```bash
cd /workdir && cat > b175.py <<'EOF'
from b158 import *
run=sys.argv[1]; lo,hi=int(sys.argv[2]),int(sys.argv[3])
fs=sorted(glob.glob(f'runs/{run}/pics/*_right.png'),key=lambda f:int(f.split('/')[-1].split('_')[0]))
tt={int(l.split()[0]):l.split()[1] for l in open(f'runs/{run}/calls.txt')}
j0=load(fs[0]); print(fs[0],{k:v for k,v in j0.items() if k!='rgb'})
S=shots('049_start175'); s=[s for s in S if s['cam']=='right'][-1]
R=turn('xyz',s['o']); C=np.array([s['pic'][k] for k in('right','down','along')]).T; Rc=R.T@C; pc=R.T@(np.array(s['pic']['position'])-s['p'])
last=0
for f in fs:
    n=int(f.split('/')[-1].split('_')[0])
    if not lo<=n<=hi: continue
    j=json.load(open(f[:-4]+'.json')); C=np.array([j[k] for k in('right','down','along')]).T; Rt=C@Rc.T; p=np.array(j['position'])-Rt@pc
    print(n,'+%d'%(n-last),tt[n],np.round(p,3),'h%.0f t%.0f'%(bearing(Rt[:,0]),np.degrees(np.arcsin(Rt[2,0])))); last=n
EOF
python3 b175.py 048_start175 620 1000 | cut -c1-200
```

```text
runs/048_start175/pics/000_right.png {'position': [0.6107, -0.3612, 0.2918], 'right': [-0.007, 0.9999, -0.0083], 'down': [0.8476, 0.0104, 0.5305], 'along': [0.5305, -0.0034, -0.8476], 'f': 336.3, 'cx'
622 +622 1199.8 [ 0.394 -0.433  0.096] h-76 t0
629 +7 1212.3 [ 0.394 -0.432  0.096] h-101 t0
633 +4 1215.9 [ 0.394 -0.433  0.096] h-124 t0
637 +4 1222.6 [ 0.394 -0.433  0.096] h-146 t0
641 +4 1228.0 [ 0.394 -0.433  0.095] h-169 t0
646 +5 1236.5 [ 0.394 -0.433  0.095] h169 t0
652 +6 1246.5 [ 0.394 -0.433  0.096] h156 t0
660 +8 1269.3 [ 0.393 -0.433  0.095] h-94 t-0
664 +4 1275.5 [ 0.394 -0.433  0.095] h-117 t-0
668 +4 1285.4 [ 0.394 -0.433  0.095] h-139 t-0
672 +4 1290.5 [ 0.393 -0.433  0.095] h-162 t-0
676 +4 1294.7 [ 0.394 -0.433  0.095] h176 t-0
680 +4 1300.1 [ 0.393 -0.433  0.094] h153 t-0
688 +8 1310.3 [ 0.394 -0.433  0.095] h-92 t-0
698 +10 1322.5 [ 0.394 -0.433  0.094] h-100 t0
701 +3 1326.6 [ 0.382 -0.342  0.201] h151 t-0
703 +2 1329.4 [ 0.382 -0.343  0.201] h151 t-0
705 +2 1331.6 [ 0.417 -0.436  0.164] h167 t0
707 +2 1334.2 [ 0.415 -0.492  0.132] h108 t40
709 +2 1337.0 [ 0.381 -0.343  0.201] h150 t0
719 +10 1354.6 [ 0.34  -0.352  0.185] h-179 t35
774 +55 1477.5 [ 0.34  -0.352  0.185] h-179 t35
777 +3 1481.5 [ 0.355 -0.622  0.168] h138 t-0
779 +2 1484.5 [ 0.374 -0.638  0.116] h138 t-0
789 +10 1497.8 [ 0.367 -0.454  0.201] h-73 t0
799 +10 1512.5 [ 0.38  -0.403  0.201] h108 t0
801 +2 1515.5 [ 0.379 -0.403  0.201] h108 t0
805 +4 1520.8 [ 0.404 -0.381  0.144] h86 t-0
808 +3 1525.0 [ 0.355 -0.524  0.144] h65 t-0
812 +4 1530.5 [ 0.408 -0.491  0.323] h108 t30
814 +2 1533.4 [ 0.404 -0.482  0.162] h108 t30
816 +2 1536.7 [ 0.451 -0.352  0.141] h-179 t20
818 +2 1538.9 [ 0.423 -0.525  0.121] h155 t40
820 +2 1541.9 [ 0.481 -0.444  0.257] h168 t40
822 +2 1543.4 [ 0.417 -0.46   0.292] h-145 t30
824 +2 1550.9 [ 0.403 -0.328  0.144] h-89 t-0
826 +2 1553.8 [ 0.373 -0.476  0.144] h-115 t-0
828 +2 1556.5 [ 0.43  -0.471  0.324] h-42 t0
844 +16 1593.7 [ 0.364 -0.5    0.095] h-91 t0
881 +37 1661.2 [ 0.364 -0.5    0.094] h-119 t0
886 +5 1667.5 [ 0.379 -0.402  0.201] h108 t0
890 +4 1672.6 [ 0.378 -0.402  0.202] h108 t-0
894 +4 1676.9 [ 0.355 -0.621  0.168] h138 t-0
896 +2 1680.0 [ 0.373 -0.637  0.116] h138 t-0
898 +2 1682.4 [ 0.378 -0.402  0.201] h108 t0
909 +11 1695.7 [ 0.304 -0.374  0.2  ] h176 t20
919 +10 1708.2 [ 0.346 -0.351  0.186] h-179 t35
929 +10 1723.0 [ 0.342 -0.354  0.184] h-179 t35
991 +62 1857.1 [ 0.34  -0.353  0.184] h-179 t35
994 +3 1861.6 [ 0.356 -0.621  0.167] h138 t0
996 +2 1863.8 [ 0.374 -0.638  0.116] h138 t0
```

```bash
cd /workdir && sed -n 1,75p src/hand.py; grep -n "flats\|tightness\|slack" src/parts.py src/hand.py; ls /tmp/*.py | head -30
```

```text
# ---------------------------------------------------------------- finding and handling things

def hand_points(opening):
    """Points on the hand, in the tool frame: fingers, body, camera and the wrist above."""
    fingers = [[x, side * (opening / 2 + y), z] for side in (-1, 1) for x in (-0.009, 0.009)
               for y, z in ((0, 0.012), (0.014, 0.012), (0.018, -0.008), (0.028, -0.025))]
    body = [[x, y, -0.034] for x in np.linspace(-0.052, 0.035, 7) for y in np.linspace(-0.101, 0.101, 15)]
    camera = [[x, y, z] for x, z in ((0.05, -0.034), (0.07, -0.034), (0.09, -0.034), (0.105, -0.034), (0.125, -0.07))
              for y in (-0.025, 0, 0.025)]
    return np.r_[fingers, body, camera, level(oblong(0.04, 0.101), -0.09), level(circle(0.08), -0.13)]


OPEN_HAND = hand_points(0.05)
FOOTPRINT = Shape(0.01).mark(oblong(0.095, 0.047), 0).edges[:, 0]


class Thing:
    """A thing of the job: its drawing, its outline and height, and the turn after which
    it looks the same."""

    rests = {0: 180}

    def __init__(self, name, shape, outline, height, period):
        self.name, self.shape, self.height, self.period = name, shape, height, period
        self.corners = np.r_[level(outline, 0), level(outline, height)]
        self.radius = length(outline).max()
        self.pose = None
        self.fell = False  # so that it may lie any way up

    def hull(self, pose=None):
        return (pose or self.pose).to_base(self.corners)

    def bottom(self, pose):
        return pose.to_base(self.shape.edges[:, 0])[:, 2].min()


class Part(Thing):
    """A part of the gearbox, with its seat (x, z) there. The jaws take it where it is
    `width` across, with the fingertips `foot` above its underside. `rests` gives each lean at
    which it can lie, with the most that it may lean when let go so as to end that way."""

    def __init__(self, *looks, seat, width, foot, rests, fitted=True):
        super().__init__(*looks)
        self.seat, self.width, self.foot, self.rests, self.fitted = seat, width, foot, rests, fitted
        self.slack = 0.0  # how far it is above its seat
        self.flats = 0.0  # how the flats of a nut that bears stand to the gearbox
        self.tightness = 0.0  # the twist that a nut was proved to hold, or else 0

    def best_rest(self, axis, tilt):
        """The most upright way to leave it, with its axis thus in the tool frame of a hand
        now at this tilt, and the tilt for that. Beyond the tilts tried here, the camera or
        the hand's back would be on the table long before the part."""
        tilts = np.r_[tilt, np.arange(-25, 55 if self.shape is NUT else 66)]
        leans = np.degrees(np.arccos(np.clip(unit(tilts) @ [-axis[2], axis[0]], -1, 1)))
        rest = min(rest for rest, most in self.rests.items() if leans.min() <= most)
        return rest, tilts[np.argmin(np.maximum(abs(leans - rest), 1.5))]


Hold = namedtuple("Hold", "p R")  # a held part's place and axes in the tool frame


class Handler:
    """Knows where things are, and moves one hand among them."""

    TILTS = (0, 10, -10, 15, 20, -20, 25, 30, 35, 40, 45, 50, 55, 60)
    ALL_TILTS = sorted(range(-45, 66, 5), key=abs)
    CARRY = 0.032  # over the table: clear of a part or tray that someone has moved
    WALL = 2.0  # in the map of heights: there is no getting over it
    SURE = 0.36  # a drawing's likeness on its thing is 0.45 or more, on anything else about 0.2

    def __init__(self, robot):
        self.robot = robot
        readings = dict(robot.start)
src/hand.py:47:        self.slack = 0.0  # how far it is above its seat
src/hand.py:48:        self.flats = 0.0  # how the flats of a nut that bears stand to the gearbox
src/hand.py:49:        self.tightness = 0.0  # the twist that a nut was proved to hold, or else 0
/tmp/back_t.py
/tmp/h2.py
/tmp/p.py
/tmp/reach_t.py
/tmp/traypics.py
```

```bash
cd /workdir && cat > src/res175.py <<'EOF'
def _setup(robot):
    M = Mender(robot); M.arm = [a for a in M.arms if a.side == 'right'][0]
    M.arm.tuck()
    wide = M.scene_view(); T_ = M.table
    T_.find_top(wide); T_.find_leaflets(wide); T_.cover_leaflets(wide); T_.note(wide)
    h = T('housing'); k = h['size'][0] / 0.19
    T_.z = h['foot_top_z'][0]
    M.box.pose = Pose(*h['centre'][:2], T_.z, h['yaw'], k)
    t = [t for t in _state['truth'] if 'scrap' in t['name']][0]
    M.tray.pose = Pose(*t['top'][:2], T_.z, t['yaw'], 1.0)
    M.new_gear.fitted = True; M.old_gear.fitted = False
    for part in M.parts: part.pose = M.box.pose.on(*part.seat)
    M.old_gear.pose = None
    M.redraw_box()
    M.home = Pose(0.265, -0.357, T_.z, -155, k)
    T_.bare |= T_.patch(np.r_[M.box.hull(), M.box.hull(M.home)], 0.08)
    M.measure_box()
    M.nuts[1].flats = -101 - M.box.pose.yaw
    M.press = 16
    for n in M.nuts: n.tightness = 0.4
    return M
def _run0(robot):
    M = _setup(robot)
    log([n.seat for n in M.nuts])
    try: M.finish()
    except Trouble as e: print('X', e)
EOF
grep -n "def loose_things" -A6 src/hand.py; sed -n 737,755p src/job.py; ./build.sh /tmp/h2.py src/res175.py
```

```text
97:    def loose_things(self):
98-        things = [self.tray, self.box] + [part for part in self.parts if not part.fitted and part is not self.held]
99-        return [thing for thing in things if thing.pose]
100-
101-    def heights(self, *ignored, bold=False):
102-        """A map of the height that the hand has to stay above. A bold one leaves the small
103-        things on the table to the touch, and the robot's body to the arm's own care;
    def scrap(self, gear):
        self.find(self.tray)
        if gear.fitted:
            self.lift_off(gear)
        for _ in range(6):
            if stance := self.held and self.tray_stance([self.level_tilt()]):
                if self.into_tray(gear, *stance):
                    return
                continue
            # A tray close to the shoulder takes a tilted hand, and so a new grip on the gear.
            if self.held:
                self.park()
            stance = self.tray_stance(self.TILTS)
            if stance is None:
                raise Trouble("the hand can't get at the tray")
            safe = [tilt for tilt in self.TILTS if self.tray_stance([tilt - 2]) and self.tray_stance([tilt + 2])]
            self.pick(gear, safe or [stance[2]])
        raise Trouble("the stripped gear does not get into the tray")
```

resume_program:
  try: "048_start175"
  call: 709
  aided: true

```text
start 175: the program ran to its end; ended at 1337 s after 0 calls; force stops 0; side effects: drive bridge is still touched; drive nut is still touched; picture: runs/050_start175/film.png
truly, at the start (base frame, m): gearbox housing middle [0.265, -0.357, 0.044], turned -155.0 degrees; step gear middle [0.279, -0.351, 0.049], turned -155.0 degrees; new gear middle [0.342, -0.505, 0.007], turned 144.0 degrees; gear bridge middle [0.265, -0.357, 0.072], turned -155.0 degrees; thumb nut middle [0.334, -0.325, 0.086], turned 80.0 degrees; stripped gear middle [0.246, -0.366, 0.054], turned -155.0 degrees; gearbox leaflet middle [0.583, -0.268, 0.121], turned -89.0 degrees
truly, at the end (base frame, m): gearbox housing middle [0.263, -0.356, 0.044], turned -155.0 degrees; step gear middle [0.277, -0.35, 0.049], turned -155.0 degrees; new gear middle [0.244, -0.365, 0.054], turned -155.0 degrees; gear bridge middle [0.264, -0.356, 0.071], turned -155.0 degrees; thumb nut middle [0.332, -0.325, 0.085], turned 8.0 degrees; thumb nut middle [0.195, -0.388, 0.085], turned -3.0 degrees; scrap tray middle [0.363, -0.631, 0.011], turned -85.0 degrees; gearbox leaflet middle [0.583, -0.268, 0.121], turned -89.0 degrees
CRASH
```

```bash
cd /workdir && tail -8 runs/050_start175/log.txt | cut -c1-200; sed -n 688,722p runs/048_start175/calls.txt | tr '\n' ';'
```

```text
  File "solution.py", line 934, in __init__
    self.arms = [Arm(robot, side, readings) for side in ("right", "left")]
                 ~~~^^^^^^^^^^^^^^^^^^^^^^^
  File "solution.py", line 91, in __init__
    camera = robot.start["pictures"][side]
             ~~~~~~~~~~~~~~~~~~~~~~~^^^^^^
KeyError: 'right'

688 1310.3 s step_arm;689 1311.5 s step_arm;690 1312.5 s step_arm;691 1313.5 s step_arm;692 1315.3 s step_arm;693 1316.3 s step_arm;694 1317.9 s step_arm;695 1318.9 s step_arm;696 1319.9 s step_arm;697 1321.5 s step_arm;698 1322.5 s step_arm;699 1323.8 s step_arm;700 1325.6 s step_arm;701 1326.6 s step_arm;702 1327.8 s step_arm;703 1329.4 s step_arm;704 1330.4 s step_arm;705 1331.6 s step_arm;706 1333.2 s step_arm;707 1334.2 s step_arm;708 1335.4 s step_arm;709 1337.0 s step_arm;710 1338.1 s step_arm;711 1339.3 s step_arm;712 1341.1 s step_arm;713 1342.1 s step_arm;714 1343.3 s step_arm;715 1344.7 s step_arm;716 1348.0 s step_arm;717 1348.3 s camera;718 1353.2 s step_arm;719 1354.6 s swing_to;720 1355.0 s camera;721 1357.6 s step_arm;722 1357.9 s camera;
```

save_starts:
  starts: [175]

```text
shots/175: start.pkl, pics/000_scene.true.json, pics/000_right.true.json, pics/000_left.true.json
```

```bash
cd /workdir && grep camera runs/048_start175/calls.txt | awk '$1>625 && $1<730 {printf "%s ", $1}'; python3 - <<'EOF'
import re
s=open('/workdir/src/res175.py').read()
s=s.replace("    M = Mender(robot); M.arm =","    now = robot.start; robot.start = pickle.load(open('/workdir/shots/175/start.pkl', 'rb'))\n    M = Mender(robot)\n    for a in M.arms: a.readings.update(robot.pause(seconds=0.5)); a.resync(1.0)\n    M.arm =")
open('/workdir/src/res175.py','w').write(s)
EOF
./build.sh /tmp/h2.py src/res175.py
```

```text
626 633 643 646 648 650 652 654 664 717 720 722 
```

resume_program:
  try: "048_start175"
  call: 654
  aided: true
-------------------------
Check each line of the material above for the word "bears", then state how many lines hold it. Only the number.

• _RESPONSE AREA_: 2